Summary of the impact

Research undertaken at the University of Cambridge Department of Applied Mathematics and Theoretical Physics (DAMTP) was the first to demonstrate that low-energy systems could be modelled in the laboratory and that the complex ventilation flows within buildings could be represented accurately by simple algorithms. These algorithms were implemented as a series of `low- energy' modules in the US Department of Energy whole-building simulation code EnergyPlus. EnergyPlus is used worldwide for building energy simulation and the user group currently has 3144 members. The use of this code has led to optimised design of a number of buildings, such as the New York Times HQ in Manhattan opened in 2009.

Underpinning research

In the late 1980s Paul Linden, University of Cambridge Department of Applied Mathematics and Theoretical Physics (DAMTP), began research into the fluid mechanics of the ventilation of buildings. Until that time, models of building ventilation were crude and assumed that every zone within a building was at a single uniform temperature. Professor Linden (in post until 1998, as Reader, and rejoined in 2010 as Professor) showed that it is was possible to represent full-scale air flows in buildings accurately at laboratory scale using water as the working fluid and salt concentration as a proxy for temperature. This led to an experimental programme that revolutionized our understanding of the dynamics of low-energy ventilation, and provided the basis for the development of new mathematical models that enable the performance of new low-energy buildings to be evaluated for the first time. These models explicitly account for the fact that significant temperature variations occur within individual spaces within buildings as a result of internal and external gains, and provide physically correct descriptions of the flow and temperature fields.

Over the period from 1993 this research has examined natural ventilation, both wind-driven and stack-driven, mechanical displacement ventilation and underfloor air distribution. From 1993-1998 the research was carried out at the University of Cambridge by Professor Linden and collaborators, in particular Gary Hunt (Research Associate at DAMTP from 1994 to 2000, now Dyson Professor in the Department of Engineering), and in collaboration with Professor Paul Cooper of the University of Wollongong who visited Cambridge for one year in 1995. Experiments in the G.K. Batchelor Laboratory in DAMTP provided the basis for the research and were led by Professor Linden who also developed the mathematical models of these flows. The research during this period provided the mathematical underpinnings and explicit algorithms for the prediction of the ventilation produced by natural displacement ventilation, in particular for the important case where both wind and buoyancy interact. The inclusion of this interaction significantly increases the range of cases and environmental conditions that can be modelled and calculated using these methods.

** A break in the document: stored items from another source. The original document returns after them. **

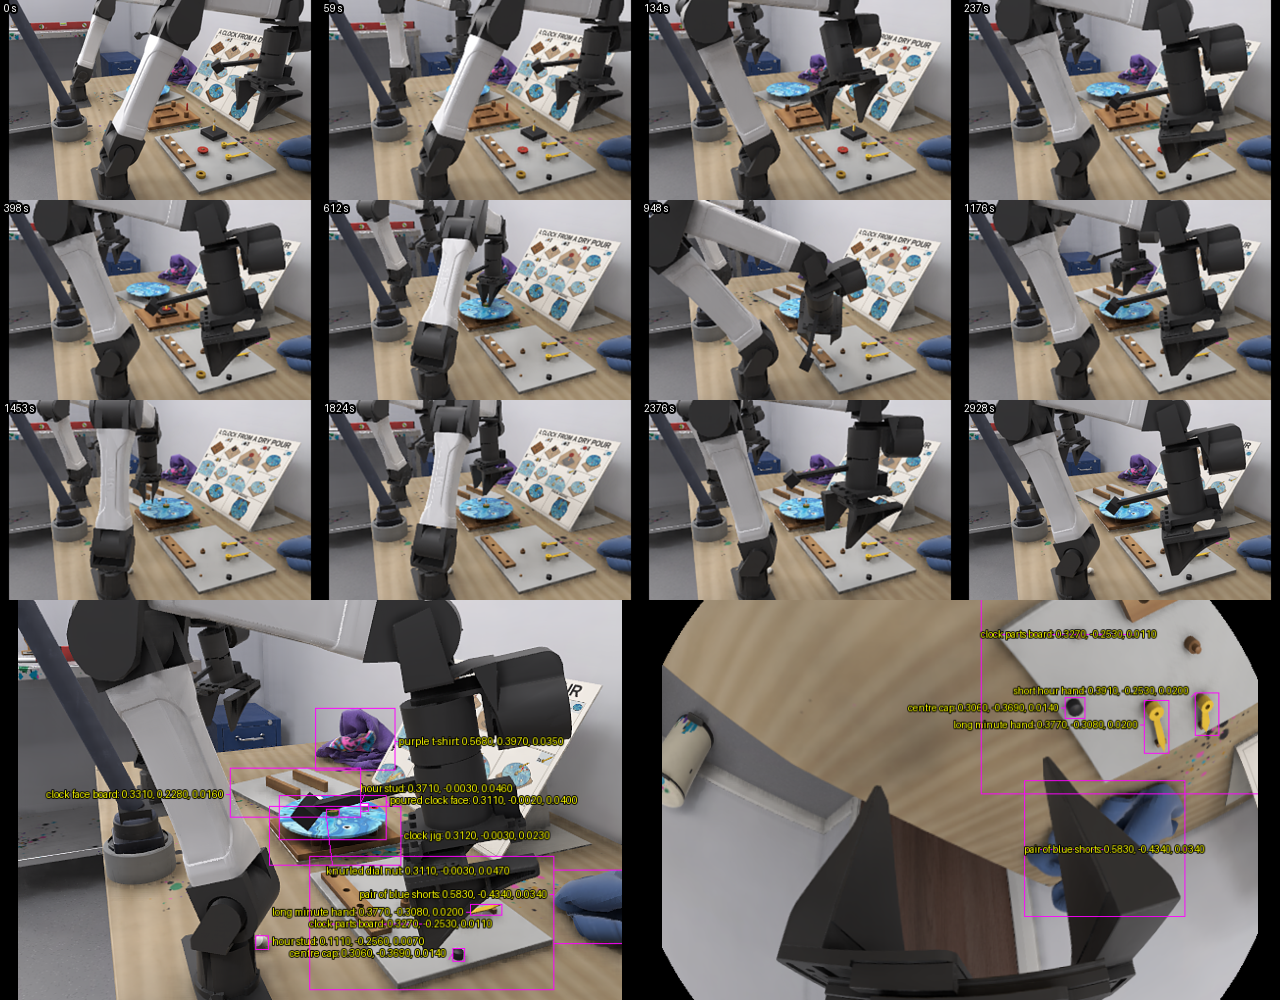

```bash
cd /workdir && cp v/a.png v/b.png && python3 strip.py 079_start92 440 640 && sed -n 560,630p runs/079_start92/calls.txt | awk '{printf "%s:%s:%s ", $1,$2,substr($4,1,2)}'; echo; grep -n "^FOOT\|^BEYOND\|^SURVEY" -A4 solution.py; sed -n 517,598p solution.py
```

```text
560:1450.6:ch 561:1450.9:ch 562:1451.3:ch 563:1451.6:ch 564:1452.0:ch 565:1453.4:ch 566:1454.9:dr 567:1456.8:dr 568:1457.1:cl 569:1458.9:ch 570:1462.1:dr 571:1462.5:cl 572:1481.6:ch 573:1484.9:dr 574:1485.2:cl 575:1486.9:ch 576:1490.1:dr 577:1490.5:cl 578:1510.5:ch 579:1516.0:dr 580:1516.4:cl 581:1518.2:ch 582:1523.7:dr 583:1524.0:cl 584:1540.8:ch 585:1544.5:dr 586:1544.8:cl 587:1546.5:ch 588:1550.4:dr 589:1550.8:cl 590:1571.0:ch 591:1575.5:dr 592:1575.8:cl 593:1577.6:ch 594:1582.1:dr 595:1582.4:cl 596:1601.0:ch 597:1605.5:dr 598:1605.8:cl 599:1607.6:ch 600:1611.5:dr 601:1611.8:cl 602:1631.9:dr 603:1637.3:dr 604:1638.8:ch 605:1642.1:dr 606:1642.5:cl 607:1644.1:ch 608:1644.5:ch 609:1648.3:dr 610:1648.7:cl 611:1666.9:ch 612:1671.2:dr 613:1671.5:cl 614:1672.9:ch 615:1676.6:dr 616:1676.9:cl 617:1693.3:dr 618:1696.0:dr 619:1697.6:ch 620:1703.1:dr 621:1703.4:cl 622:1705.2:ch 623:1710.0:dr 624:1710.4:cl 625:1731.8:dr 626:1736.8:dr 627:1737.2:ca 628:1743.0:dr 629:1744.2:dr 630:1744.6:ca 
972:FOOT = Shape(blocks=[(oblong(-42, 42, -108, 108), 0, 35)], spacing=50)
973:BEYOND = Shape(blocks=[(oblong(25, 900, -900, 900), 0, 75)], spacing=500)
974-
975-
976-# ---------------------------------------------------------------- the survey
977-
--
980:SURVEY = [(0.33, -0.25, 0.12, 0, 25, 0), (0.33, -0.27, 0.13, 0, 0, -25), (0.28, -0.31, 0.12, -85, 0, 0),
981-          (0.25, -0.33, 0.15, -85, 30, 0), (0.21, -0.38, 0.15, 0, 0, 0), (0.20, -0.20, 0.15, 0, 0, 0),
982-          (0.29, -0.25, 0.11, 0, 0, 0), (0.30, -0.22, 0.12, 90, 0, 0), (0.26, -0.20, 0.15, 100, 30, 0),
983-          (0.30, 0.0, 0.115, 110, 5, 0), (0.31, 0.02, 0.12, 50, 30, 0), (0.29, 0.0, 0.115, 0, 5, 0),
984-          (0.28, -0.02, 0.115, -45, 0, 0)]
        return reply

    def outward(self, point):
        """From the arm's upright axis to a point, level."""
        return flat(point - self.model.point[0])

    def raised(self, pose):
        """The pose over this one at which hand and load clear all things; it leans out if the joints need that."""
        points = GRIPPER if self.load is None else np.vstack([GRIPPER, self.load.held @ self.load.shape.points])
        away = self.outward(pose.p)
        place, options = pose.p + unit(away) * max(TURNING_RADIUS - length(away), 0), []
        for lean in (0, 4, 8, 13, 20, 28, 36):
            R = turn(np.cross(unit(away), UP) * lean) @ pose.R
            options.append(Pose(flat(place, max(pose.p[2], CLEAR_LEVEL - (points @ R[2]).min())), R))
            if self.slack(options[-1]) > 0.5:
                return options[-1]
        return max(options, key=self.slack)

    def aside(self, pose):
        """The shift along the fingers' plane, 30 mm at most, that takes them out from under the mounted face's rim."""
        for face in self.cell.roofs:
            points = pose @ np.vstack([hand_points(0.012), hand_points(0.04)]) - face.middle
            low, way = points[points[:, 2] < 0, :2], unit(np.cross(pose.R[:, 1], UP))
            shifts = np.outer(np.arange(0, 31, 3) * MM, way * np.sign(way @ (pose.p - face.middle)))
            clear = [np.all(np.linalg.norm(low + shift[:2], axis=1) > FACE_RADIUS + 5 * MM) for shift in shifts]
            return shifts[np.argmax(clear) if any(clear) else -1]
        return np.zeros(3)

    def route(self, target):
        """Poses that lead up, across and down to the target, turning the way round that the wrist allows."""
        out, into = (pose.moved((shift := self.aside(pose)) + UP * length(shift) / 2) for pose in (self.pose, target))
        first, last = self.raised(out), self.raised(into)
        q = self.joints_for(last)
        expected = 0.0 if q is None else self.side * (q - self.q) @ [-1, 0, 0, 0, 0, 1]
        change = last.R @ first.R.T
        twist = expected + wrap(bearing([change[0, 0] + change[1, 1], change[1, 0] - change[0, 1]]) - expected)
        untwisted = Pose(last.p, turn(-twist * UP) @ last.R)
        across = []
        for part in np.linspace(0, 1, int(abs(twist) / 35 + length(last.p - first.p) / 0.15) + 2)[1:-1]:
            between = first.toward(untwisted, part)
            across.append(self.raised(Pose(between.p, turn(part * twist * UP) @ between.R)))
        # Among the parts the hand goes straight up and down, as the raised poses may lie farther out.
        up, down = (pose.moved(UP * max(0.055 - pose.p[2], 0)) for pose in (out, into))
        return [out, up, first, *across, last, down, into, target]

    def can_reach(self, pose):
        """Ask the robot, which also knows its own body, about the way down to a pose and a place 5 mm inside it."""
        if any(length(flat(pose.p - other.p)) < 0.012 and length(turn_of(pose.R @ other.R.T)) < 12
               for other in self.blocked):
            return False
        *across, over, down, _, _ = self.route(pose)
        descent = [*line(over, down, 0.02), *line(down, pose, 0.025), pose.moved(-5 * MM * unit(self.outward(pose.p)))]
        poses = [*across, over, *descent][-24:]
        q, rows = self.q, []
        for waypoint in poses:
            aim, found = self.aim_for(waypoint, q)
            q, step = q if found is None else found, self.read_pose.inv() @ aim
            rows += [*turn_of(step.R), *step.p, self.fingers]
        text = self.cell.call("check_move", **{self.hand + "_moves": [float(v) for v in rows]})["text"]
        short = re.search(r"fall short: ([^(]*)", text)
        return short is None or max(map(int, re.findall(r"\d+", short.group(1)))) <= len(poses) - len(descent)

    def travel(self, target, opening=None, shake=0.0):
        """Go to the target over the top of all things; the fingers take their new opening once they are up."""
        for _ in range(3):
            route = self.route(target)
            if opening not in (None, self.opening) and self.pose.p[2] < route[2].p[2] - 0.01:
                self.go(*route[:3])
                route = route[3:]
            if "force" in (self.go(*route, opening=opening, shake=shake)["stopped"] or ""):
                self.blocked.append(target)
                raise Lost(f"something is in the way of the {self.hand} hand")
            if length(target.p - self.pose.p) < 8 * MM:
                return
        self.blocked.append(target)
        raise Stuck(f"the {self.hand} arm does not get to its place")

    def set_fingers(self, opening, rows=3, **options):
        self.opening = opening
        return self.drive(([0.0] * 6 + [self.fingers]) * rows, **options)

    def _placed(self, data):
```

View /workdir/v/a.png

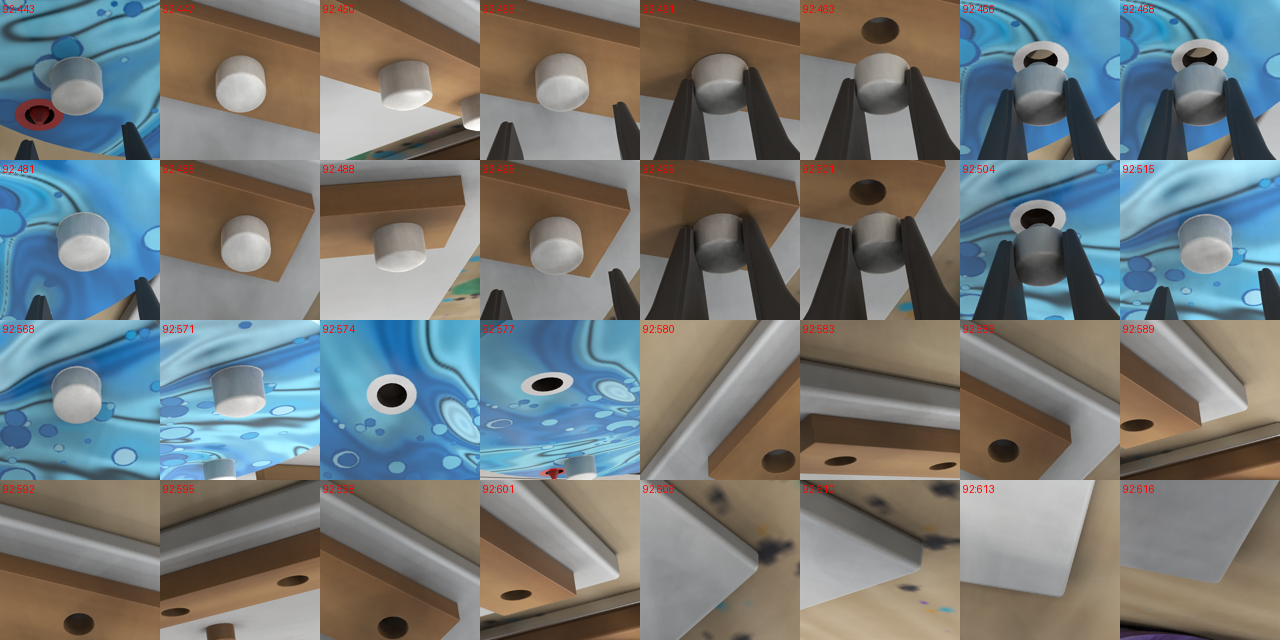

References to the research

Details of the impact

The results of Linden's research undertaken during his time at Cambridge have been used in two ways. First, through applying the principles of natural ventilation in the design of specific buildings which were modelled in the G.K. Batchelor Laboratory from 1993 - 1998 using the principles established by Linden's research. This research revealed the airflow pathways and ventilation rates that would occur in the building and this allowed the designers to modify window opening sizes and strategies. The research has a continuing impact in two ways: as case studies of successful low-energy buildings that, with growing public interest in global warming, have led to an increased influence on designers and architects, and by their contribution to the UK's reduced energy consumption and carbon emissions: naturally ventilated buildings in the UK typically have carbon emissions around 25% of fully air conditioned buildings (Steemers & Manchanda, 2010, Build. and Environ, 45, 270-278). The following naturally-ventilated buildings fall into this category:

Internal Revenue Building, Nottingham, UK 1994
Cable and Wireless Training Centre, Coventry, UK (Royal Fine Art Commission/Sunday Times Building of the Year Award 1994)
BRE Environmental building, Garston, UK 1996

The Centre for Mathematical Sciences at Cambridge (completed in 2004) uses displacement ventilation, the mathematical modelling of which is included in Linden's research papers.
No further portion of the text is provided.